Gone, Baby, Gone - Dennis Lehane [20]
I turned and walked down the rest of the bar. Nobody would meet my eyes. Everyone looked at their beers.
“She wasn’t over at her friend Dottie’s house,” Big Dave said.
We turned and looked back at him. He leaned over the bar sink and fired a spurt of water into his face from the dispenser hose.
“Hands up on the bar, Dave,” Angie said.
He raised his head and blinked against the liquid. He placed his palms flat on the bar top. “Helene,” he said. “She wasn’t over at Dottie’s. She was here.”
“With who?” I said.
“With Dottie,” he said. “And Lenny’s kid, Ray.”
Lenny raised his head from his beer and said, “Shut the fuck up, Dave.”
“The skeevy guy who manned the door?” Angie said. “That’s Ray?”
Big Dave nodded.
“What were they doing in here?” I said.
“Don’t you say another word,” Lenny said.
Big Dave glanced at him desperately, then back at Angie and me. “Just drinking. Helene knew it looked bad enough she left her kid alone in the first place. If the press or the cops knew she was actually ten blocks away at a bar and not next door, it would look even worse.”
“What’s her relationship with Ray?”
“They do each other sometimes, I think.” He shrugged.
“What’s Ray’s last name?”
“David!” Lenny said. “David, you shut the—”
“Likanski,” Big Dave said. “He lives on Harvest.” He took a gulp of air.
“You are shit,” Lenny told him. “That’s what you are, and it’s all you’ll ever be, and all your retarded fucking offspring will be and everything you touch. Shit.”
“Lenny,” I said.
Lenny kept his back to me. “You think I’m going to say a word to you, boy, you are on fucking angel dust. I might be watching my beer, but I know you got a gun, and I know that girl has one too. And so fucking what? Shoot me or leave.”
Outside, I could hear the sound of a siren approaching.
Lenny turned his head, and a smile broke across his face. “Sounds like they’re coming for you, don’t it?” His smile broke into a hard, bitter laugh that exposed a red sore of a mouth with almost no teeth.
He waved at me as the siren grew so close I knew they were in the alley. “Bye-bye now. Smoke ’em if you got ’em.”
His bitter laugh came out even harder this time and sounded more like the coughing of ravaged lungs. After a few seconds, his cronies joined in, nervously at first but then openly, as we heard the doors of the cop car opening outside.
By the time we walked out the door, it sounded like a party in there.
5
When we stepped out of the bar into the alley, we met the grille of a black Ford Taurus parked a matter of inches from the front door. The younger of the two detectives, a big guy beaming a little boy’s smile, leaned in through the open driver’s window and turned off the siren.
His partner sat cross-legged on the hood, a colder smile on his round face, and said, “Woo, woo, woo.” He held an index finger aloft and rotated his wrist and made the sound again. “Woo, woo, woo.”

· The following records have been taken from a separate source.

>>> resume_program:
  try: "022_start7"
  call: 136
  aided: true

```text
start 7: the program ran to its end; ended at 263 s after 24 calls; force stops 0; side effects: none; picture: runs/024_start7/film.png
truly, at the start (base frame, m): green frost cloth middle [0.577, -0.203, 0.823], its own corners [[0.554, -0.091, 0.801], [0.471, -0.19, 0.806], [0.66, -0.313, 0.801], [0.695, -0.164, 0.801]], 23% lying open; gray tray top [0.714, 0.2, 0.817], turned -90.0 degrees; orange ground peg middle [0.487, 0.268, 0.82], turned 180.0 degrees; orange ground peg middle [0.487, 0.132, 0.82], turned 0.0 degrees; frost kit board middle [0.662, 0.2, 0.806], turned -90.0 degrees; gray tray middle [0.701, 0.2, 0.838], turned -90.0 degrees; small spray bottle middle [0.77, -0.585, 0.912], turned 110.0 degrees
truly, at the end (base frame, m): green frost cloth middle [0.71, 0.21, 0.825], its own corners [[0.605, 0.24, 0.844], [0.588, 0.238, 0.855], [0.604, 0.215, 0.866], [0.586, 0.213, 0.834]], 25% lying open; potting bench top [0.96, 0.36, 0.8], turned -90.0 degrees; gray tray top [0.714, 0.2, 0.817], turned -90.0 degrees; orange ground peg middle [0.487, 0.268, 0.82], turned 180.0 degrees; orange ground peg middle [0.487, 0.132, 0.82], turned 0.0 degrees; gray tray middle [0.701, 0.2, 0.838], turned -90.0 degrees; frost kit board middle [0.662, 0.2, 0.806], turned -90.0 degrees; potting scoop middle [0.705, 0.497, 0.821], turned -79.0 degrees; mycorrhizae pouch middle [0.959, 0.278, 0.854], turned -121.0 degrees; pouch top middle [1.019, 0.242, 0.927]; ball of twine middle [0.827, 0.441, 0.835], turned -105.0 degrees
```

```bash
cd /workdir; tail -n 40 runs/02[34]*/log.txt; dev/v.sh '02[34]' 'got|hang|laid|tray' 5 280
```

“Frighteningly realistic,” I said.
“Ain’t it?” He clapped his hands together and slid down the car hood until his feet rested on the grille and his knees were almost touching my legs.
“You’d be Pat Kenzie.” His hand shot out toward my chest. “Glad to make your acquaintance.”
“Patrick,” I said, and shook the hand.
He gave it two vigorous pumps. “Detective Sergeant Nick Raftopoulos. Call me Poole. Everyone does.” His sharp elfin face tilted toward Angie. “You’d be Angela.”
She shook his hand. “Angie.”
“Pleasure to meet you, Angie. Anyone ever tell you that you have your father’s eyes?”
Angie placed a hand over her eyebrows, took a step toward Nick Raftopoulos. “You knew my father?”
Poole held his palms up on his knees. “In passing. In a member-of-opposing-teams capacity. I liked the man, miss. He had genuine class. To tell you the truth, I mourned his…passing, if that’s the word. He was a rarity.”
Angie gave him a soft smile. “That’s nice of you to say.”
The bar door opened behind us and I could smell stale whiskey again.
The younger cop looked up at whoever stood behind us. “Back inside, mutt. I know someone holding paper on your ass.”